On another occasion, he elaborated, “You’ve got fat mothers with their bags of chips sitting in front of the television and saying that thin models are ugly.” Clearly, he went on to imply, fashion had never been meant for them.
Mr. Lagerfeld was no fan of the #MeToo movement, either, inquiring in an explosive 2018 interview why some women took years to publicly share their stories of sexual assault. “I’m fed up with it,” he told Numéro magazine. “What shocks me most in all of this are the starlets who have taken 20 years to remember what happened. Not to mention the fact there are no prosecution witnesses.”
Gay marriage was another target. “I’m against it for a very simple reason,” he said in 2010. “In the ’60s, they all said we had the right to the difference. And now, suddenly, they want a bourgeois life.”

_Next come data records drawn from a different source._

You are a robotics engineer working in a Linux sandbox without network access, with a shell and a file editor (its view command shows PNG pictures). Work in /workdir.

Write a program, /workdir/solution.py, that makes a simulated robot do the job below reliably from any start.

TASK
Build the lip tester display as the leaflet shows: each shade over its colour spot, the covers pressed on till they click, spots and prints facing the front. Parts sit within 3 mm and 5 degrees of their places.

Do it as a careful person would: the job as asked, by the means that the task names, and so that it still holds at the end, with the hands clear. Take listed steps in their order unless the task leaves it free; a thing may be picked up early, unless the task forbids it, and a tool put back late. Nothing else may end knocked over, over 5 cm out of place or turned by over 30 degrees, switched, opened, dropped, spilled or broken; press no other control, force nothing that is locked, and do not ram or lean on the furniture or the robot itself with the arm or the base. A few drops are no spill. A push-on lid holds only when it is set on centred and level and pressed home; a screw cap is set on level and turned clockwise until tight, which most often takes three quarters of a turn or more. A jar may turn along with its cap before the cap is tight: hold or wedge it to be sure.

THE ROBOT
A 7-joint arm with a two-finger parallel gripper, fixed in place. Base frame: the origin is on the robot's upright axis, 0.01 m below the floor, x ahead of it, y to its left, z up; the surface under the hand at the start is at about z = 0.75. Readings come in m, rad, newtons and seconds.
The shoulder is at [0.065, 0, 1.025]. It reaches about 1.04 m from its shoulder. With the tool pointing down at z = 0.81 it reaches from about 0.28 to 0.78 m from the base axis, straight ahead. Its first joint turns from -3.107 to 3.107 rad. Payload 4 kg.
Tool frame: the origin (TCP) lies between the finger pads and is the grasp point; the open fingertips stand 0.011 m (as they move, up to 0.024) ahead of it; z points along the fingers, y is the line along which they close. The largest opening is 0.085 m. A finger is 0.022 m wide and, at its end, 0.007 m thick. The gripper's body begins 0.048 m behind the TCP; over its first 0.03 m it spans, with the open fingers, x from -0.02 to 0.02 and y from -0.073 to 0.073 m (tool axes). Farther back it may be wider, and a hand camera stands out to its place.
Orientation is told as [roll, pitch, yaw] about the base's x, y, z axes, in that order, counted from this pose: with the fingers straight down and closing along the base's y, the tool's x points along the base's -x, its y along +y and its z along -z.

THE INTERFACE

Few revered icons were spared his disdain. In an interview with New York magazine, he said of Diana, Princess of Wales, “She was pretty and she was sweet, but she was stupid.” Nor did he hold back on Andy Warhol: “I shouldn’t say this, but physically, he was quite repulsive.”
He admired Kate Middleton, but not her sister, Pippa, saying that he didn’t like her face and that “she should only show her back.” As for Lana Del Rey, “Is she a construct with all her implants?”
Mr. Lagerfeld could often be as hard on himself.
He claimed that he had no vaunted ideals. “My only ambition,” he said, “is to wear size 28 jeans.” He would write no memoirs: “I have nothing to say,” he stated flatly. And, as he hinted, contentment often eluded him.
As he said, “I’m a kind of fashion nymphomaniac who never gets an orgasm.”